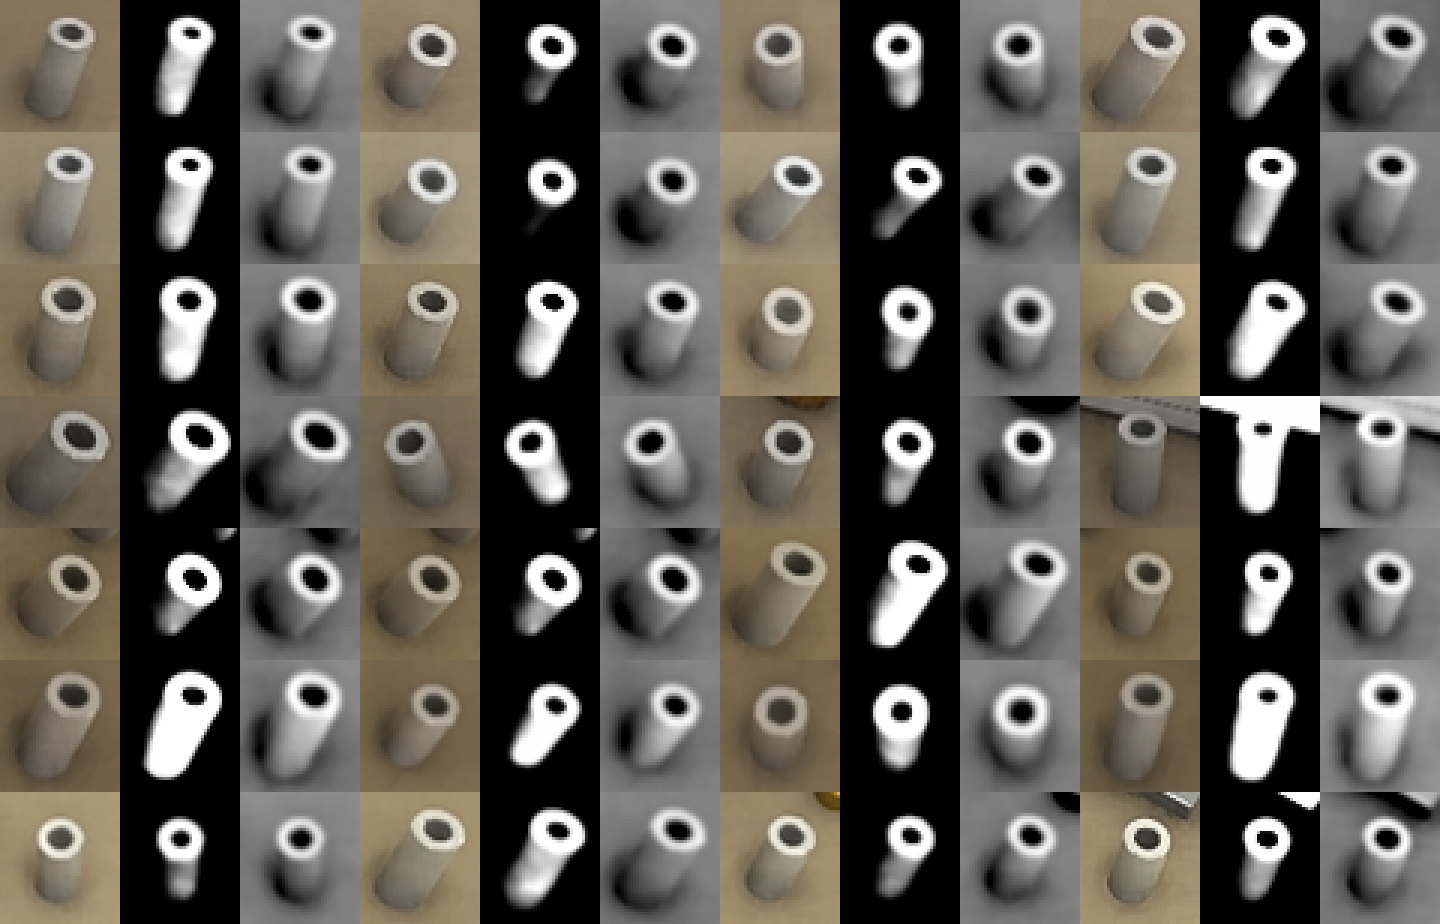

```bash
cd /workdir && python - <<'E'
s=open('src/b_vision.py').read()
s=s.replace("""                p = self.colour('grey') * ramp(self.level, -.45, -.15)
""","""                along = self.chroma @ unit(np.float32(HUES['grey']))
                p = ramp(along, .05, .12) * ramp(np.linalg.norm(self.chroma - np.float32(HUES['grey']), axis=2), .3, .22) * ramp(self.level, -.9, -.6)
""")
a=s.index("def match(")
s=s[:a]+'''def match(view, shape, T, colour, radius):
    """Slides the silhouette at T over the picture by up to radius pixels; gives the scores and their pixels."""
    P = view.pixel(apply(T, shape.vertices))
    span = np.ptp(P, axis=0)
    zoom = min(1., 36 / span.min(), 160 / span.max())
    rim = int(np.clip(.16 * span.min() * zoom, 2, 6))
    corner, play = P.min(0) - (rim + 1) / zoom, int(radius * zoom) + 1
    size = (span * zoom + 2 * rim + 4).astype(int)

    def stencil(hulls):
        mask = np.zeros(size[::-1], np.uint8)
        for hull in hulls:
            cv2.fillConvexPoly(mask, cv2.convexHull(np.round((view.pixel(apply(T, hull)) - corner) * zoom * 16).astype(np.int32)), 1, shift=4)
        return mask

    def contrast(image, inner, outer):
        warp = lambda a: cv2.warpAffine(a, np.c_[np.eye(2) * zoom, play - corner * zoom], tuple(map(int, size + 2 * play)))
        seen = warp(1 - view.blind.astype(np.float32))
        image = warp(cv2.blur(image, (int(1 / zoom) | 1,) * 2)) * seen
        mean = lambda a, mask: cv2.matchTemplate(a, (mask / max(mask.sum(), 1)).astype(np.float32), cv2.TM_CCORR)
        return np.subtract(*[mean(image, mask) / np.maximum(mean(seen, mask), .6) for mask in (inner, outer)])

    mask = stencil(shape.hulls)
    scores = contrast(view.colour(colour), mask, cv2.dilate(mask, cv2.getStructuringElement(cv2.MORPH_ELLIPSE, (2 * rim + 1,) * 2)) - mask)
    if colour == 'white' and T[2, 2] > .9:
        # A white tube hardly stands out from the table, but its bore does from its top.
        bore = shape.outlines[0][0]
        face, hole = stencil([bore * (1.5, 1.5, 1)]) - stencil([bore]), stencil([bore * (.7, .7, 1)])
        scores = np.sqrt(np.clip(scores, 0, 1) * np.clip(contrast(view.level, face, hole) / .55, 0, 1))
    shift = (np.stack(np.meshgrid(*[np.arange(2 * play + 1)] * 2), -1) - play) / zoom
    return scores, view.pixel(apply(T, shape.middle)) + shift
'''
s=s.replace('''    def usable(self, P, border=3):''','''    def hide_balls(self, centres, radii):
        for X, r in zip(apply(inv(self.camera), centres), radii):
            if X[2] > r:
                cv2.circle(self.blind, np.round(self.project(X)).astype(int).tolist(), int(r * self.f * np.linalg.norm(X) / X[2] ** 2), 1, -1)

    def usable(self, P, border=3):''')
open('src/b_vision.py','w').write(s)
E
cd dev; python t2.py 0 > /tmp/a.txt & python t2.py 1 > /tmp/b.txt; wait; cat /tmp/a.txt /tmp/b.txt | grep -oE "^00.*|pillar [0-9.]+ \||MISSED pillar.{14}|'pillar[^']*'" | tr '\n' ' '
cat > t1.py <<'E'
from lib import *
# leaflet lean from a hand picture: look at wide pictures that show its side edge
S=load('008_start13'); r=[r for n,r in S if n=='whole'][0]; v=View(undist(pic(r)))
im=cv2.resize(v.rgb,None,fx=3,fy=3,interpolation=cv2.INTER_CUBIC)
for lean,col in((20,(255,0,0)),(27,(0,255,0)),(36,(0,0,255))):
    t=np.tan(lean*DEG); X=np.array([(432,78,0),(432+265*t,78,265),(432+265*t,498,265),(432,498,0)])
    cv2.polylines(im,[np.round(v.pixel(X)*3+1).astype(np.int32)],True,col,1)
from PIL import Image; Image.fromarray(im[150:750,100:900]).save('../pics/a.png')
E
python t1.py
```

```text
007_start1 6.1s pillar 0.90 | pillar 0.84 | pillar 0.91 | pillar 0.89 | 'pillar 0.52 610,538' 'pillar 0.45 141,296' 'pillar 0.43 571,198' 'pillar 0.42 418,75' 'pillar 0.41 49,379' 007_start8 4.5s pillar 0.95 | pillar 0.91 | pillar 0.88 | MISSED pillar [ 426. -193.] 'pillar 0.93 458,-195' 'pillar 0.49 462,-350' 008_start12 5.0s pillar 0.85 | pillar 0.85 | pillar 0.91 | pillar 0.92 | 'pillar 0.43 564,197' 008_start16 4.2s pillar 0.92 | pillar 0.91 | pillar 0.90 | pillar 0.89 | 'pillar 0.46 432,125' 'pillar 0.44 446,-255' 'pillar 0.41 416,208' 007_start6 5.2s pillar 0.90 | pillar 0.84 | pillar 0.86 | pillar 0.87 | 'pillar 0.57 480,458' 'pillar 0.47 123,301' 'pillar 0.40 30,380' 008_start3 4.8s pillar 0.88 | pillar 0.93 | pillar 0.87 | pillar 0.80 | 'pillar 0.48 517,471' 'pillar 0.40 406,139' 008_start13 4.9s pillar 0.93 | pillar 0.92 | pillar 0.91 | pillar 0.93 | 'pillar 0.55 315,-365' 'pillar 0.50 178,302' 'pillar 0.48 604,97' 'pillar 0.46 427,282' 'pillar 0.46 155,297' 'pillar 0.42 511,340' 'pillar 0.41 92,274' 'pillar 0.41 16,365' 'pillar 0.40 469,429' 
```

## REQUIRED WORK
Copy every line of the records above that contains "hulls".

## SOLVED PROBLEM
    def stencil(hulls):
        for hull in hulls:
    mask = stencil(shape.hulls)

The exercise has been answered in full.